Elle a seulement 16 ans et elle est connue dans le monde entier: avec la «grève scolaire pour le climat» qu’elle a lancée et tout son engagement, l’activiste suédoise Greta Thunberg domine les médias et la politique depuis décembre dernier. Ces débats sur le climat auront aussi une influence sur la politique suisse.

Elections nationales à l’automne 2019

Le 20 octobre 2019, la Suisse élira un nouveau parlement fédéral.

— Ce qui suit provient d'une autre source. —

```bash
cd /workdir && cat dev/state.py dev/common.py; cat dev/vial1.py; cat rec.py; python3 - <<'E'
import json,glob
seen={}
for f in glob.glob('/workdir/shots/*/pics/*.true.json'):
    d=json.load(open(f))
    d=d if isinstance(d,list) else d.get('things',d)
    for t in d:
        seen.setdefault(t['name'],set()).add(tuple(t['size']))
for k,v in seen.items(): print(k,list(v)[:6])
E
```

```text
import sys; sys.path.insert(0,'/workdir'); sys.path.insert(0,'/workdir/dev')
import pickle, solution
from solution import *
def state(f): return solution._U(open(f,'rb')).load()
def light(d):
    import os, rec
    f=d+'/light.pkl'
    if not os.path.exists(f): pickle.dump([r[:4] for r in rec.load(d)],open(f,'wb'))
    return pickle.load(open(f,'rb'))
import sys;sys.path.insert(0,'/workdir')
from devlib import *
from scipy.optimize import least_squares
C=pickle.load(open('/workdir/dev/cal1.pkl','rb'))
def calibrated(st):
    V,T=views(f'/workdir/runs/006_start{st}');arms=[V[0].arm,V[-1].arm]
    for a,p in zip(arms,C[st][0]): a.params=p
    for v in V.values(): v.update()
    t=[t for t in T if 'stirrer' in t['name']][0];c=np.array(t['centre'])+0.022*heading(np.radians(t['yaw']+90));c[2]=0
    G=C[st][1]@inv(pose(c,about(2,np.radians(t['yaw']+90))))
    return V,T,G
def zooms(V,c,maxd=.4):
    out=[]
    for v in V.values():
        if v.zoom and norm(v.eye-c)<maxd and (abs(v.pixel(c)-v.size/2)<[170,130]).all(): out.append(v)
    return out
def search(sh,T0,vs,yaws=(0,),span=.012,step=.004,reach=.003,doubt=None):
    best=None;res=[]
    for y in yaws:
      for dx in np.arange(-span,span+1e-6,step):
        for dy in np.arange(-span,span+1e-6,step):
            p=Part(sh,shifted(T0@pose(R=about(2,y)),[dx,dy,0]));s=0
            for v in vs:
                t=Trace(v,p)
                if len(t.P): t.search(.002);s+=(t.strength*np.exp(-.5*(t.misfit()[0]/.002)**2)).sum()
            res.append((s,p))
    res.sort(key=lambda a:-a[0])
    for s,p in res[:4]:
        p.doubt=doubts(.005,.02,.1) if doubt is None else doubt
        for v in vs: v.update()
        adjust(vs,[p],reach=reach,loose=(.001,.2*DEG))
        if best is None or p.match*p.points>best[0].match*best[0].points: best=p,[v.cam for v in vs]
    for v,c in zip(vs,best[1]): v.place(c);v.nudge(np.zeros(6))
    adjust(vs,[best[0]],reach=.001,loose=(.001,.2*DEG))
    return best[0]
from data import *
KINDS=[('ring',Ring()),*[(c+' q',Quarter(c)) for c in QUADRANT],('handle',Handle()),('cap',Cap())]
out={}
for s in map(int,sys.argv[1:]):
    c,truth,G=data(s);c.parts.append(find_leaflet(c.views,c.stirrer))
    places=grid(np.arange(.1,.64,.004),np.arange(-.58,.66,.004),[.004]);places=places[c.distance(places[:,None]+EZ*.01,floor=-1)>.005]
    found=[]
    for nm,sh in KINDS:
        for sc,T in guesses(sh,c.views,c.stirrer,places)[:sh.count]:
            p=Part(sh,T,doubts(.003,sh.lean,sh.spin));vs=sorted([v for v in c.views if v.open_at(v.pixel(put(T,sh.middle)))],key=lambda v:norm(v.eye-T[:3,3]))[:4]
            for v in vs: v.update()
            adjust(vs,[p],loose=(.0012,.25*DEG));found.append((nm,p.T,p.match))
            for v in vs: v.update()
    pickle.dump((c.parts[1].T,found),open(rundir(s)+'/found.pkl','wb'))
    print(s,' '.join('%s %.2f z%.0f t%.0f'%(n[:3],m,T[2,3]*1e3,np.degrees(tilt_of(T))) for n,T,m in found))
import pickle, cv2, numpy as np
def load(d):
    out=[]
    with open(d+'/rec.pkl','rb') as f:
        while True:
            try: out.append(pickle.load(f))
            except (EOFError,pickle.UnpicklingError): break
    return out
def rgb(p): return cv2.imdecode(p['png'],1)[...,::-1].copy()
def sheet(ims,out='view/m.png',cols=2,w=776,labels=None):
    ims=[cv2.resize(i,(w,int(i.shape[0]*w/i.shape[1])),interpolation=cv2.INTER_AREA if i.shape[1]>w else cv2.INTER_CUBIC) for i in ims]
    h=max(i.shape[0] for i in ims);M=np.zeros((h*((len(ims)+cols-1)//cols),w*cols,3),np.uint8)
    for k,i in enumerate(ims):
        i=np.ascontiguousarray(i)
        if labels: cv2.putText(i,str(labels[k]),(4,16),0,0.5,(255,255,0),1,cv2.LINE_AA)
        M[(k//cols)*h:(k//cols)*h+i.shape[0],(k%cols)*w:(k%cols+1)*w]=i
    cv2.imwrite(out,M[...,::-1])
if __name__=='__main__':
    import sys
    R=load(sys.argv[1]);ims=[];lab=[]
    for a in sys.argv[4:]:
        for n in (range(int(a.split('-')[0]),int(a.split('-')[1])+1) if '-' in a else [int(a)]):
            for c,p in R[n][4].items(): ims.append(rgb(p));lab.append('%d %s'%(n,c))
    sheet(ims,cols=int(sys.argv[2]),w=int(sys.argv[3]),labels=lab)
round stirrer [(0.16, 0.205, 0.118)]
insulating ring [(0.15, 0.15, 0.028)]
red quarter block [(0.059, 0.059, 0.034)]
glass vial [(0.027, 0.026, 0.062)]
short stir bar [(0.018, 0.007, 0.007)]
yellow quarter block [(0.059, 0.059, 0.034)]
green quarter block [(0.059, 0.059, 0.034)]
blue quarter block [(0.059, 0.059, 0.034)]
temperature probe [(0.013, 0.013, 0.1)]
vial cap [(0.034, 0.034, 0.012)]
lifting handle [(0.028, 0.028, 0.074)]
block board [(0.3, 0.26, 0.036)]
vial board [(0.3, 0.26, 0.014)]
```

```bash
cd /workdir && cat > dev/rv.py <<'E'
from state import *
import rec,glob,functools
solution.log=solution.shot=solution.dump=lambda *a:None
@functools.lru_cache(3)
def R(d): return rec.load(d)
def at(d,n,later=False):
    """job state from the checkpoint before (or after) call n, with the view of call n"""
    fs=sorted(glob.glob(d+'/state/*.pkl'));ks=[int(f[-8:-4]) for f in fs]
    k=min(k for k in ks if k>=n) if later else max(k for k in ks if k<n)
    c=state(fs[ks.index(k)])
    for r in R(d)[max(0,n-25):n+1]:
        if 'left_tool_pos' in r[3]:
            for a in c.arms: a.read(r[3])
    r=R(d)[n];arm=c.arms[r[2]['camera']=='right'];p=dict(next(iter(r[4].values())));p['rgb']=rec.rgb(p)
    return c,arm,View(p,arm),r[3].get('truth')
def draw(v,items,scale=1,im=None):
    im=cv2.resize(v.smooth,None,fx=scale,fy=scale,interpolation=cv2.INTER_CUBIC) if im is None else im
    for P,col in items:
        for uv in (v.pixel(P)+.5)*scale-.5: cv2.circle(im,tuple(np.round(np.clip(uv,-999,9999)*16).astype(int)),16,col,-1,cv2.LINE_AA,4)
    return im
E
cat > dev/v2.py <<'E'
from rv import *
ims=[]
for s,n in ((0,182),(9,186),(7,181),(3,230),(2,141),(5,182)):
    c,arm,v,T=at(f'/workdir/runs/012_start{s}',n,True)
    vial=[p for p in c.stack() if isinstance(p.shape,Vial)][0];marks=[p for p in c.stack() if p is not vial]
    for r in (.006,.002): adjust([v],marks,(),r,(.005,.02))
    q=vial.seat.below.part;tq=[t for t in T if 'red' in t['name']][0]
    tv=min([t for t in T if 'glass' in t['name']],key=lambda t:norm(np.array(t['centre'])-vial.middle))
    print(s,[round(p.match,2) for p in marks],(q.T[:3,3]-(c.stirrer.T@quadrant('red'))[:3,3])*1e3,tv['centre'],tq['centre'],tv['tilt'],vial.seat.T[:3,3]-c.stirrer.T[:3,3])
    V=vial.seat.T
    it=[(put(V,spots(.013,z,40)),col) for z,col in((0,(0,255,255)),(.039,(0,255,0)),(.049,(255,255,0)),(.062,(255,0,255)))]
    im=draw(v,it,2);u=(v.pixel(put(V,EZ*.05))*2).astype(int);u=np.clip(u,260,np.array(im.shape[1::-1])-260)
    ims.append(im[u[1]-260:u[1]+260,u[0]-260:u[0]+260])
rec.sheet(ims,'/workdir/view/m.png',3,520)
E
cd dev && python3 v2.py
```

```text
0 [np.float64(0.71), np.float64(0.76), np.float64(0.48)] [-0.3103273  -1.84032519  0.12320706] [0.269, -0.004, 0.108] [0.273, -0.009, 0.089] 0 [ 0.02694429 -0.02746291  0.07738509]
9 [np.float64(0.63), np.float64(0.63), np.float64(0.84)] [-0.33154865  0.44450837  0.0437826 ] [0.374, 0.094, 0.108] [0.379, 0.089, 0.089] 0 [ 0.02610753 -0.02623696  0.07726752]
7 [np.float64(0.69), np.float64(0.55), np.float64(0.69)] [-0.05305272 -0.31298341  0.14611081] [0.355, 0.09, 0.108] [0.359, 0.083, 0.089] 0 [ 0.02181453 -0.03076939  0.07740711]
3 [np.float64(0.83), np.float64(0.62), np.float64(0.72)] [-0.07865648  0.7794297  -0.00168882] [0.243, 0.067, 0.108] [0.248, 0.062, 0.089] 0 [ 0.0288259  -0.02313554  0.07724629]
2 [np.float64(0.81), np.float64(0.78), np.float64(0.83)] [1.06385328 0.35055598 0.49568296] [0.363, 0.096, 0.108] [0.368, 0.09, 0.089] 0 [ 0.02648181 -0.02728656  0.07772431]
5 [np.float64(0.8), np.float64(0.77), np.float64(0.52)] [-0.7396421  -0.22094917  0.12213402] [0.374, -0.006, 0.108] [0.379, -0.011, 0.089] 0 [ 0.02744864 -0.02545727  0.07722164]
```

Le changement climatique et la protection de l’environnement devraient être des sujets marquants de la campagne électorale à venir, a déclaré le politologue renommé Lukas Golder lors de la 69e Brown Bag University de BKW. Le codirecteur de gfs.bern a donné une conférence sur «Les partis, leur politique climatique et leurs chances de réussite».

A la fin du mois de mars déjà, les élections organisées dans le canton de Zurich avaient suivi la tendance attendue au niveau national, mais dans une bien plus grande mesure: les Verts et les Vert’libéraux ont pu gagner 9 sièges chacun, la majorité bourgeoise est tombée. «C’était une élection sur le climat», a affirmé Lukas Golder. Ces partis sont maintenant dans l’obligation de s’engager en faveur du climat «sinon, ils subiront le retour du balancier dans quatre ans».

Le climat est le thème principal

L’expert considère que la controverse sur le climat est le sujet central principal de ces élections. En conséquence, il s’attend à ce que les partis écologistes fassent partie des vainqueurs. Les Verts et les Vert’libéraux pourraient progresser de deux à trois points de pourcentage. «Pour la Suisse, c’est beaucoup», déclare Monsieur Golder. Si cela se traduit par des gains en siège, on pourra alors parler d’élection marquée par le climat.

Bild von Lukas Golder
Lukas Golder, gfs.bern

L’année dernière déjà, le baromètre des préoccupations de Credit Suisse a montré que la population se souciait de la protection de l’environnement. 23% des personnes interrogées ont indiqué qu’elles étaient préoccupées par le changement climatique. Une valeur aussi élevée n’avait plus été atteinte depuis 2006. L’été 2018 particulièrement chaud a probablement contribué à alimenter la discussion sur le climat et son évolution.

Les partis bourgeois s’y mettent aussi

Le sondage SSR de l’institut de recherche Sotomo de février 2019 conclut également que les débats sur le climat gagnent en importance. Tandis qu’en octobre 2018, seulement 30% des personnes interrogées avaient indiqué que le changement climatique et les émissions de CO2 étaient un sujet important pour la campagne électorale, elles étaient déjà 38% en février 2019.

Même les partis bourgeois ne peuvent plus laisser ce thème de côté, explique Lukas Golder. Dans le cadre d’une enquête réalisée dans toute la Suisse auprès de ses 120 000 membres, le PLR s’est également prononcé majoritairement en faveur d’une politique plus écologique. Et le PDC s’attaque aussi à ce sujet.

«Cette nouvelle majorité suffirait alors pour assurer une majorité sur les sujets climatiques au Parlement», a déclaré Monsieur Golder. Seule l’UDC ne souhaite pas participer à la discussion. Cependant, d’après les déclarations de certains intervenants, le sujet préoccupe aussi des agriculteurs en raison de la modification des conditions météorologiques. Les débats sur le climat auront aussi une influence sur la politique énergétique. Pour l’expert, c’est une évidence: une élection placée sous le signe du climat le 20 octobre 2019 accélérerait également la mise en œuvre de la stratégie énergétique.